Emergence of catalytic bioscavengers against organophosphorus agents

Abstract

Bioscavengers are an effective alternative approach for pre- and post-exposure treatments of nerve agent (NA) poisoning. Bioscavengers are natural or recombinant enzymes, reactive proteins, and antibodies that neutralize NAs before they reach their physiological targets. They are administered by injection (protein or gene delivery vector) and react with NAs in the bloodstream. Other ways of delivery can be used: inhalation for pulmonary delivery, topical creams for skin protection, etc. Operational bioscavengers must be producible at low cost, not susceptible to induce immune response and adverse effects, and stable in the bloodstream, upon storage, and under field conditions. First generation bioscavengers, cholinesterases and carboxylesterases, are stoichiometric bioscavengers. However, stoichiometric neutralization of NAs needs administration of huge doses of costly biopharmaceuticals. Second generation bioscavengers are catalytic bioscavengers. These are capable of detoxifying organophosphates regeneratively. By virtue of high turnover, much lower doses are needed for rapid neutralization of toxicants.
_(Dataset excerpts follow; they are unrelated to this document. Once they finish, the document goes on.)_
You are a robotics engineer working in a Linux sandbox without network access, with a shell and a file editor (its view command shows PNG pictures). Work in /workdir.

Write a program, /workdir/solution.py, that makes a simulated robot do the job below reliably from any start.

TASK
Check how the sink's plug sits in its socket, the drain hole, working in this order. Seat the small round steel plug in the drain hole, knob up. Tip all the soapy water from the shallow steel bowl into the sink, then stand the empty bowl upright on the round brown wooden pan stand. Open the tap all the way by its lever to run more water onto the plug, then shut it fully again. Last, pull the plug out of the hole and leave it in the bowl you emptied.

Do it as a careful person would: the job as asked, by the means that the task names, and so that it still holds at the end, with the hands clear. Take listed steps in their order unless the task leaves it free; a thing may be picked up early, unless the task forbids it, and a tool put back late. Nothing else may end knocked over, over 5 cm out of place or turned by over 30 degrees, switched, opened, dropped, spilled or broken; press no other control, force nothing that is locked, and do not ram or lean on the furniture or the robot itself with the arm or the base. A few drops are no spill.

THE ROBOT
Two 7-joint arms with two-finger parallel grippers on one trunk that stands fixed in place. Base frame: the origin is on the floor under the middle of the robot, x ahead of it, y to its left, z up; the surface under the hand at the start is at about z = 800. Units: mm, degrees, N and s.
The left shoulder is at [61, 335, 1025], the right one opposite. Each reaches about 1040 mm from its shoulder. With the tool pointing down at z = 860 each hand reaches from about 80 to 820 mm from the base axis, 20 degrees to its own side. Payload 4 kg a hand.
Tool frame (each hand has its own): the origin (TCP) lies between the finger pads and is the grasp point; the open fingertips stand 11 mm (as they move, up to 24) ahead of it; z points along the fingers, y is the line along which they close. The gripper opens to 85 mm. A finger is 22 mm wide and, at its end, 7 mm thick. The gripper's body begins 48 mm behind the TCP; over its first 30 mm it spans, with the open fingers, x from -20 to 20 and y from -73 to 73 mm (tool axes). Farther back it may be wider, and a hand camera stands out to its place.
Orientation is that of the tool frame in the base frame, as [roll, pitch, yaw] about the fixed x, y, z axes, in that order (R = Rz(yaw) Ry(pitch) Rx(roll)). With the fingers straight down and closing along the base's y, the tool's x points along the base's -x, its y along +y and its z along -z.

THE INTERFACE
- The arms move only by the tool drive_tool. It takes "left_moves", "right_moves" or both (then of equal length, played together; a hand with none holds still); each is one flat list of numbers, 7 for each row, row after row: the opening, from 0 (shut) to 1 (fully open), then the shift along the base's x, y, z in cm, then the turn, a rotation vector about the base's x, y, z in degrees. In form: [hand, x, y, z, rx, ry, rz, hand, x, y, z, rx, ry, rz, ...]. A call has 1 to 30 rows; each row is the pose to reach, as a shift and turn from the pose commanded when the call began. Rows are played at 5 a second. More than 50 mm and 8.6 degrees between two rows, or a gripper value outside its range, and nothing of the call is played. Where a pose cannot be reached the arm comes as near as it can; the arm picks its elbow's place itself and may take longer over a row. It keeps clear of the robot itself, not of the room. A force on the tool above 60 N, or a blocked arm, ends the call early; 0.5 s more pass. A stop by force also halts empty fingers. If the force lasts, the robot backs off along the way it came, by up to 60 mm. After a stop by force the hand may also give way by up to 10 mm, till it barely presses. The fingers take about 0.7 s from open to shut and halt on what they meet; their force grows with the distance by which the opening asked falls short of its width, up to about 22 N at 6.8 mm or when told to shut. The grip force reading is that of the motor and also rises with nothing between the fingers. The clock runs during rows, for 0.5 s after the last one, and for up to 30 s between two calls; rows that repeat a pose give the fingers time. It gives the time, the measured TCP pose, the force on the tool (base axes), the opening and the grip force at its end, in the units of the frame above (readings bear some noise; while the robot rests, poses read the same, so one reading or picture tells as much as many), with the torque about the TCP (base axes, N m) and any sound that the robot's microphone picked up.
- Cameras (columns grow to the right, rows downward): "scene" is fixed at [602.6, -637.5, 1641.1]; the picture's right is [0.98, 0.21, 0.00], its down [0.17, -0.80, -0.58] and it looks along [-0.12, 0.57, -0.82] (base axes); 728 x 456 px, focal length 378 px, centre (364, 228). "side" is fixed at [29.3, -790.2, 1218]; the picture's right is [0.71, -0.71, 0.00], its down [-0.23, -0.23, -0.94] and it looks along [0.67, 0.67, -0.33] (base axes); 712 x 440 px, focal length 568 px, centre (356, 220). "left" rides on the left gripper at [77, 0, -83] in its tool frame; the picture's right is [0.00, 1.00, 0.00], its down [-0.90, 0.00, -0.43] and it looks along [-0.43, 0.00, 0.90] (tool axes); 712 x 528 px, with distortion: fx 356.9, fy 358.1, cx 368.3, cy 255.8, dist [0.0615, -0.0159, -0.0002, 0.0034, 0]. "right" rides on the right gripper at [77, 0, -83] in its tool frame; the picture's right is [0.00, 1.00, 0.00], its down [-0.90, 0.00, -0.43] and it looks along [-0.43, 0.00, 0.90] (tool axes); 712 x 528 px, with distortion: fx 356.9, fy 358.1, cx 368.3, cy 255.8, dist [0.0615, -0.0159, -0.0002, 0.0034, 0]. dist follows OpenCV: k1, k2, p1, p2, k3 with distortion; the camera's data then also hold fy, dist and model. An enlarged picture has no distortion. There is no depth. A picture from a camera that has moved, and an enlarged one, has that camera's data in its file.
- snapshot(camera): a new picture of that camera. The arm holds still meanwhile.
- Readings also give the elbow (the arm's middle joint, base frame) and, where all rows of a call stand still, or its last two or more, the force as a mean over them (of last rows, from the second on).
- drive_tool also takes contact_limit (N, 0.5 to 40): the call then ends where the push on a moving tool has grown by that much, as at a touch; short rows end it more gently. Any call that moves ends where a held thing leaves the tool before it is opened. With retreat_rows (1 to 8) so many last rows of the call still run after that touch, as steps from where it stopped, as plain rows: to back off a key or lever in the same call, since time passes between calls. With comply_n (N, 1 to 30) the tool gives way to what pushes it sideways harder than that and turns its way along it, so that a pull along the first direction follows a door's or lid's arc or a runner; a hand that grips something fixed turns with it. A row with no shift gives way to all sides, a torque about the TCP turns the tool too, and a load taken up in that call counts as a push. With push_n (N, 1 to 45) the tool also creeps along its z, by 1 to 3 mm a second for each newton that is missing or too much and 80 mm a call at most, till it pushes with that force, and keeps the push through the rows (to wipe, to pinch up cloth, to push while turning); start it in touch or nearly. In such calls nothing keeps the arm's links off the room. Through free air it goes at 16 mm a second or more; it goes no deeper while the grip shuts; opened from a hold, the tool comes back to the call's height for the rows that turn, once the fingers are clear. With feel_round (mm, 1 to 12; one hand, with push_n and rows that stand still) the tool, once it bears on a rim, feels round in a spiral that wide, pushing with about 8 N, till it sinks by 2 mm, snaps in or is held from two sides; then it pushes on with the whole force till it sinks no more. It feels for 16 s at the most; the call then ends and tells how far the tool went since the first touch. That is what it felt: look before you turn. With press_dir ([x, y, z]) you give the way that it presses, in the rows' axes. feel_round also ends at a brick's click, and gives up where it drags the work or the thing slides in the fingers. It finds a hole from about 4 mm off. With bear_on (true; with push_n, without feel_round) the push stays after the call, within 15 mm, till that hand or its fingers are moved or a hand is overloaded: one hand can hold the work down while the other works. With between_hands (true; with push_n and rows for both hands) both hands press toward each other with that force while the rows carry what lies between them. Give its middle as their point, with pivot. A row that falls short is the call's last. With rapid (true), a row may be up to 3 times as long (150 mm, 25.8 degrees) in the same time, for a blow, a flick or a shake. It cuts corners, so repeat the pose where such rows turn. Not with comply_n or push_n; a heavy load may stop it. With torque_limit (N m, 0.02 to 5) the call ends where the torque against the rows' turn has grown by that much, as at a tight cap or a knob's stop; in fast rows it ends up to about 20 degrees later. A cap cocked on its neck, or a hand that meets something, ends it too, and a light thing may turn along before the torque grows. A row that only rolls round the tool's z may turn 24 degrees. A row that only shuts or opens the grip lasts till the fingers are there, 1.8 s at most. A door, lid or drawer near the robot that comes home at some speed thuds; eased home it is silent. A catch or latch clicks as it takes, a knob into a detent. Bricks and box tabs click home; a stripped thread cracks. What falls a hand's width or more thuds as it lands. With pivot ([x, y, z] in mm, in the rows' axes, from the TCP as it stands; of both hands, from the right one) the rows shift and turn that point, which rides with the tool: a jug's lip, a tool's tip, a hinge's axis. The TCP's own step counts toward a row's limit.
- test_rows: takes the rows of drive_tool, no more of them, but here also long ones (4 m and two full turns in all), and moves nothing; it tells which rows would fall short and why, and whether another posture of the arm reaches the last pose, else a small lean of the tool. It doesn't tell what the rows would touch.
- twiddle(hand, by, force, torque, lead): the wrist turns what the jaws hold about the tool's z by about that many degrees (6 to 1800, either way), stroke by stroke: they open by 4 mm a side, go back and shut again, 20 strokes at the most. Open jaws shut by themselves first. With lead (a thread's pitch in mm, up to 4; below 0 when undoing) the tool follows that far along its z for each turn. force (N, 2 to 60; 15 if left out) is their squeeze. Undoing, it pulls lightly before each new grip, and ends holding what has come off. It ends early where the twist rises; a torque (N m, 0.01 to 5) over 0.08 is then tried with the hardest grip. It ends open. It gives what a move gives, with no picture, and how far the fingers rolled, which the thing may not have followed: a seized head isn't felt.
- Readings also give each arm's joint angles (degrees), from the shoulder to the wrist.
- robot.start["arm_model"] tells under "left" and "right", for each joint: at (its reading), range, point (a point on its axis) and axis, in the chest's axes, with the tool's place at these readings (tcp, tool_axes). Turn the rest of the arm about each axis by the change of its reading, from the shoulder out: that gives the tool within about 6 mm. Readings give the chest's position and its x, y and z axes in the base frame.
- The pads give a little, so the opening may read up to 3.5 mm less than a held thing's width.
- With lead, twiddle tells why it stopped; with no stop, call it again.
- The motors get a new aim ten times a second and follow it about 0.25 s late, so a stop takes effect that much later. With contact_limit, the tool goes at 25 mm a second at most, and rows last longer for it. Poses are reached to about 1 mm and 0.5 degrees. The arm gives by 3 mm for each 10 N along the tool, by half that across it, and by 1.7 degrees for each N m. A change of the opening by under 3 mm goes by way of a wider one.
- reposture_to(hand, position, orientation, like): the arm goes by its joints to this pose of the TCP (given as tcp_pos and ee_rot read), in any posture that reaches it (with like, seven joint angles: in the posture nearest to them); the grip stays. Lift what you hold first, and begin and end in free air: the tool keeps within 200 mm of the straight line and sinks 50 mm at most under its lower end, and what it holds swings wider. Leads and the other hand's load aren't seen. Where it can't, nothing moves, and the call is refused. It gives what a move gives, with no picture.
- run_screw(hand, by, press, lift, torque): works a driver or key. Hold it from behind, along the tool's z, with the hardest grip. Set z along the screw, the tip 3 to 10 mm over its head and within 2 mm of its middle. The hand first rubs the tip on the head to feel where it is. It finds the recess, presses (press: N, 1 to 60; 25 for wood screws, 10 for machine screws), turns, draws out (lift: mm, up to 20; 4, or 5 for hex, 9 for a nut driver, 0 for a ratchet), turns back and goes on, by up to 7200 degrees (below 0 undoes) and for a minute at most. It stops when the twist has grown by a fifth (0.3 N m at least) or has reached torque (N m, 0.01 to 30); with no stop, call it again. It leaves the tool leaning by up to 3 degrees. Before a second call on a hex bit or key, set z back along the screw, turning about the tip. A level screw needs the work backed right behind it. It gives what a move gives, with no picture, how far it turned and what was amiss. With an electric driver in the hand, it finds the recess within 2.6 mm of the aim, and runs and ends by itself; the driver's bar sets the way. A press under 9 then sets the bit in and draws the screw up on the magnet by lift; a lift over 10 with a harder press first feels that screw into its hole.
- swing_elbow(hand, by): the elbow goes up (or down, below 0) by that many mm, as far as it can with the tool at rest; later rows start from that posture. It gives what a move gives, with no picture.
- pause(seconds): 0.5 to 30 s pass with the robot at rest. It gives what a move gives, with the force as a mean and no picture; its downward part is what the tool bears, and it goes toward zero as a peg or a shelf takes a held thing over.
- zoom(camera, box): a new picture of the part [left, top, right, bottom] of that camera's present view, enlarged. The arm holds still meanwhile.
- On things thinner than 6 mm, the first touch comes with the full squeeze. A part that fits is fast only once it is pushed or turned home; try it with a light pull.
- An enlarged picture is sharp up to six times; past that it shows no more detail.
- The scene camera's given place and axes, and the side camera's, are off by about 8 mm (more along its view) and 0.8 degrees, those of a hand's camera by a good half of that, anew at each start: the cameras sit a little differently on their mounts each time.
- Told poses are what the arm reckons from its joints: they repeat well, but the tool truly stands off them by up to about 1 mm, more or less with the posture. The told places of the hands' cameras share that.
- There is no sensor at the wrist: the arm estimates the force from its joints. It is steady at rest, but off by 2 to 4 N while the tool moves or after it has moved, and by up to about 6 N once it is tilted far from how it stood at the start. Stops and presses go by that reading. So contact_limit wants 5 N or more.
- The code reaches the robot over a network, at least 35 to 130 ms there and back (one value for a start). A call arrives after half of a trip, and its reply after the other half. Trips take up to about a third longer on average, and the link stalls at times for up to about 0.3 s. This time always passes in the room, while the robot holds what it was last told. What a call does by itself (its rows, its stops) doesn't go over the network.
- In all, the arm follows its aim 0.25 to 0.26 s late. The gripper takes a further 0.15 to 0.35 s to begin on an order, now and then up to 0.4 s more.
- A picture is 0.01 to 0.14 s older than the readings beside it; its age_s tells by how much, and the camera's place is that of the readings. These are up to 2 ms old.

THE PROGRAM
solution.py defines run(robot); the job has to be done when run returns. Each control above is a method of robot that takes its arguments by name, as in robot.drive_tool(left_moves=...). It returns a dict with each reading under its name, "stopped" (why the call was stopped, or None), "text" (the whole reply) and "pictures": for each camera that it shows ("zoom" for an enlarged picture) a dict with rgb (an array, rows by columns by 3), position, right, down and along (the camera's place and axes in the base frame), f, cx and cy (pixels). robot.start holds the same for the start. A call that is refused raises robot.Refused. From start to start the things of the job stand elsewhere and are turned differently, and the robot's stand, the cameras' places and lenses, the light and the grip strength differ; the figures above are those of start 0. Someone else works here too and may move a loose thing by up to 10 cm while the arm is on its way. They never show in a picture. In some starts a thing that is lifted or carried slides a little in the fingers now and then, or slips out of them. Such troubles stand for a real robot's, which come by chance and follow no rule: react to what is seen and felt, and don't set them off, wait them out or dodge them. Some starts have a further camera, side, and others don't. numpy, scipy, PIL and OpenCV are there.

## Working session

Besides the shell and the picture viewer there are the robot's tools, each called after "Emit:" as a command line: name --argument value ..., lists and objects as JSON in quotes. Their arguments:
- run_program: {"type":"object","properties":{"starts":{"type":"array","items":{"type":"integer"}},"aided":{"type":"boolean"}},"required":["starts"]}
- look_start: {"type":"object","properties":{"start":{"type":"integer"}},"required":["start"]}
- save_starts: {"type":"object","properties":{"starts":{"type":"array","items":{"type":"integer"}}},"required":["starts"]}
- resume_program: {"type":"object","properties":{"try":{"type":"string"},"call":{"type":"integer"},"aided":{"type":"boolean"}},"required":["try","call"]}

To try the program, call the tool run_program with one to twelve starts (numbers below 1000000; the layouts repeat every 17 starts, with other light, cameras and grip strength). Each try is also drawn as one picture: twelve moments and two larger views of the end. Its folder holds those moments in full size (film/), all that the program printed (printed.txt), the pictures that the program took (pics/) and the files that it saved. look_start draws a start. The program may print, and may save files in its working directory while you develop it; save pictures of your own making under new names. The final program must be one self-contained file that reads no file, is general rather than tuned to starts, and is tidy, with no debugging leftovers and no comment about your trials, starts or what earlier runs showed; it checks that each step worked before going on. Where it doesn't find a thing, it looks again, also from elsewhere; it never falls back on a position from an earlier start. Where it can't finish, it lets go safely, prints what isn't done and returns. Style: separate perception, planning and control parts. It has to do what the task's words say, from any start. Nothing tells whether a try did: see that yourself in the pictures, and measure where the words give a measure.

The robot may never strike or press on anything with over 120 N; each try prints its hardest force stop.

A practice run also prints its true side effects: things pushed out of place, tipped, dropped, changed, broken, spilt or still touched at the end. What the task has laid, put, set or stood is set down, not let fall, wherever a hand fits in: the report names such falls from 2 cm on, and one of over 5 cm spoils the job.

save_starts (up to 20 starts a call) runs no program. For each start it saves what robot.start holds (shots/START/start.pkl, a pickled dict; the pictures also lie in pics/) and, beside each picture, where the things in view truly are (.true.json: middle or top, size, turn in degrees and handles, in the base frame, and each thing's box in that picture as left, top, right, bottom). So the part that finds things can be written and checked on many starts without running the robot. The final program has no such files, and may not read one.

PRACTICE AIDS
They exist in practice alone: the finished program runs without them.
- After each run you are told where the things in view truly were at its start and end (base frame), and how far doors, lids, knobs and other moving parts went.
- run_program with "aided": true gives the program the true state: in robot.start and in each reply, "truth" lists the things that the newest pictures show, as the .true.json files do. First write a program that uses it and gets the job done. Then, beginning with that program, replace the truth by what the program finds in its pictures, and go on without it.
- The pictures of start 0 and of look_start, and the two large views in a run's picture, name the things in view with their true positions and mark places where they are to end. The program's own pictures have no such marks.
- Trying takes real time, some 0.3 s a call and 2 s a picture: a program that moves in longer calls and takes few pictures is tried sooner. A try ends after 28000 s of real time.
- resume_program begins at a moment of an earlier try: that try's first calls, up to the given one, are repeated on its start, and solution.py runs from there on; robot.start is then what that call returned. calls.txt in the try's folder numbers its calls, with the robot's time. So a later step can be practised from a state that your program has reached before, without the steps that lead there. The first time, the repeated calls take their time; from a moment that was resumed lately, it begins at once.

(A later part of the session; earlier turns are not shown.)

The most promising catalytic bioscavengers are evolved mutants of phosphotriesterases (bacterial enzymes, mammalian paraoxonases), displaying enantiomeric preference for toxic NA isomers. However, engineering of cholinesterases, carboxylesterases, prolidases and other enzymes, e.g. phosphotriesterases-lactonases from extremophiles is of interest. In particular, association of cholinesterase mutants (not susceptible to age after phosphylation) with fast-reactivating oximes leads to pseudocatalytic bioscavengers. Thus, catalytic and pseudocatalytic bioscavengers are an improvement of bioscavenger-based medical countermeasures in terms of efficacy and cost.

Keywords: Biopharmaceutical; Bioscavenger; Cholinesterase; Nerve agent; Organophosphorus compound; Paraoxonase; Phosphotriesterase.